I pointed out last week's intraday highs on the S&P (985) as the point I'd like to see the market pass to become more bullish - we made an attempt today and lo and behold 983 was hit, before a rejection ensued. But the action seems a bit more positive - but again we're comparing it to what was shaping up to be the worst month in history. Next week we have the Tuesday US election and more important the monthly labor report. Obviously if you are paying attention you see large job losses announced left and right, 3000 here, 5000 there, 7000 over there. This will be filtering into the claims over the next 1-6 months and we're going to see some quite scary numbers. How quickly they filter through is anyone's question but it's not the news but the reaction to the news that matters. At some point you get numb to the bad news just like we did earlier this year when financials rallied as no amount of write off mattered anymore - we had become numb to it. So when you start seeing good stock reactions to bad news - you have a rally you can believe in. But still within a bear market. On the "positive side" ideas we've been presenting in the blog for the past 16 months are now spoken about EVERYWHERE - so at some point it gets discounted.

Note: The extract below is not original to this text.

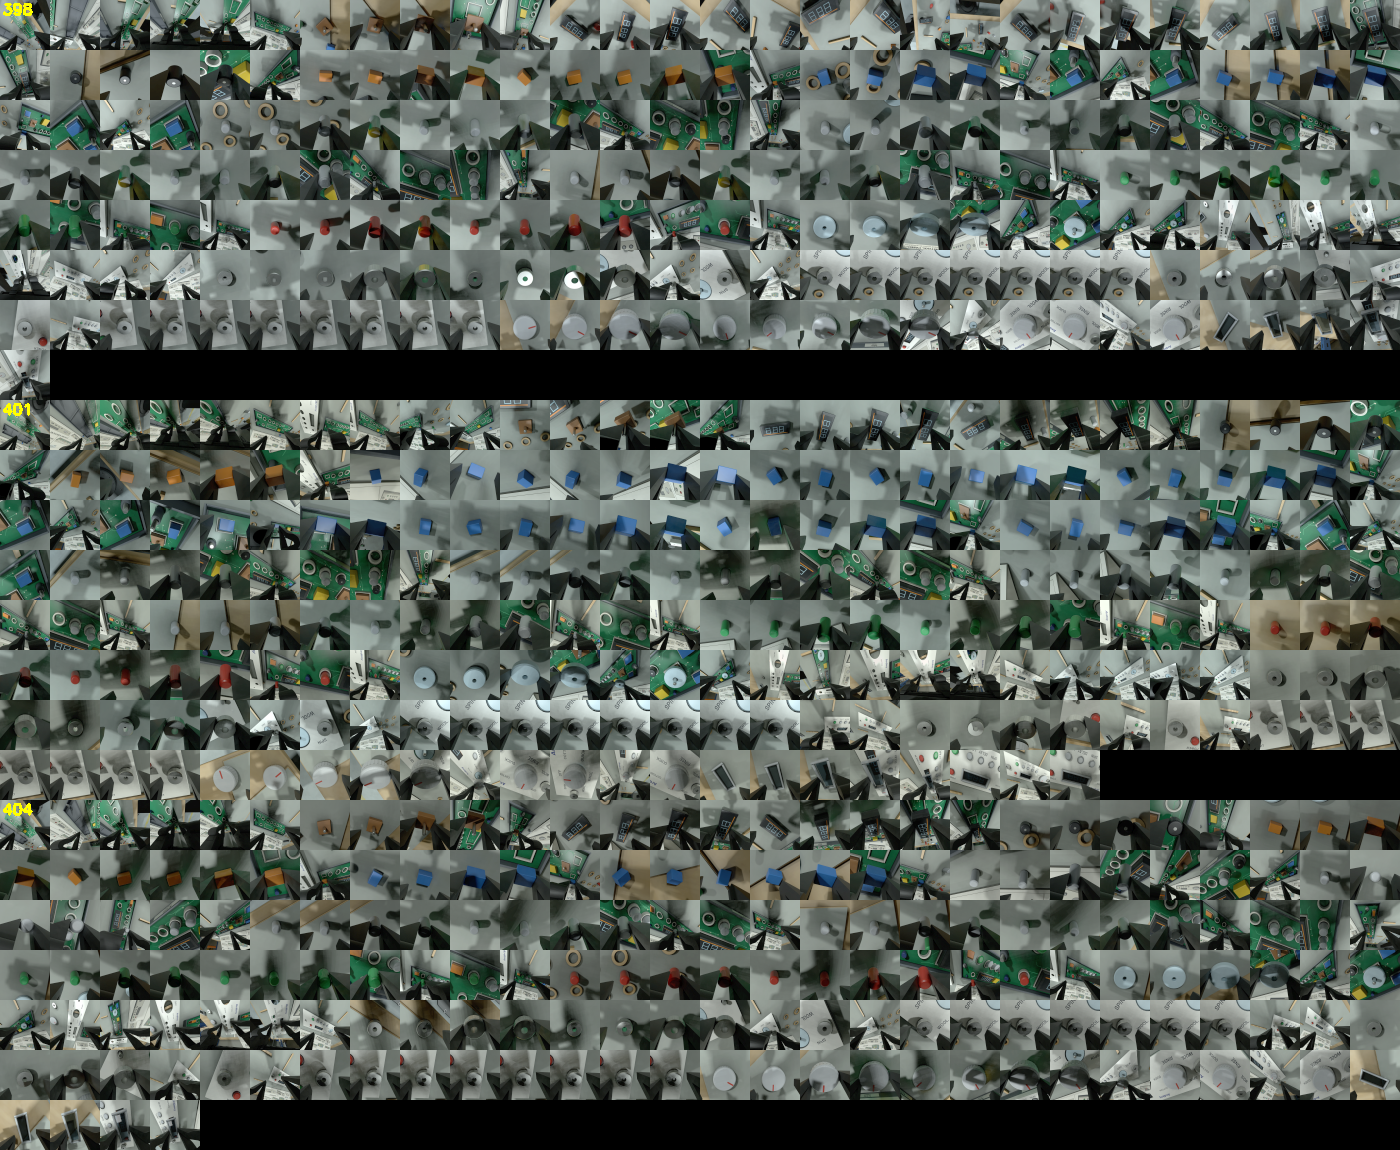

It is when these thoughts are only whispered on some "doomsday blogs" (i.e. us) that we should of been more worried - when everyone else caught the drift of the severity of the situation the reaction even surprised us in it's severity (along with the Margin Call of the Century). So now everyone knows things are rotten aside from a few remaining pundits they trot out on CNBC - now it's a matter of degree, severity, and duration. I don't know the answers myself - we'll have to see how the 21,181 solutions presented by government work and if banks stop hoarding. If so, we'll just have a lengthy recession in which we'll exit with a much tighter credit world. If not, we have a lot worse backdrop. I think we'll know within 3-4 months which fork in the road we'll take.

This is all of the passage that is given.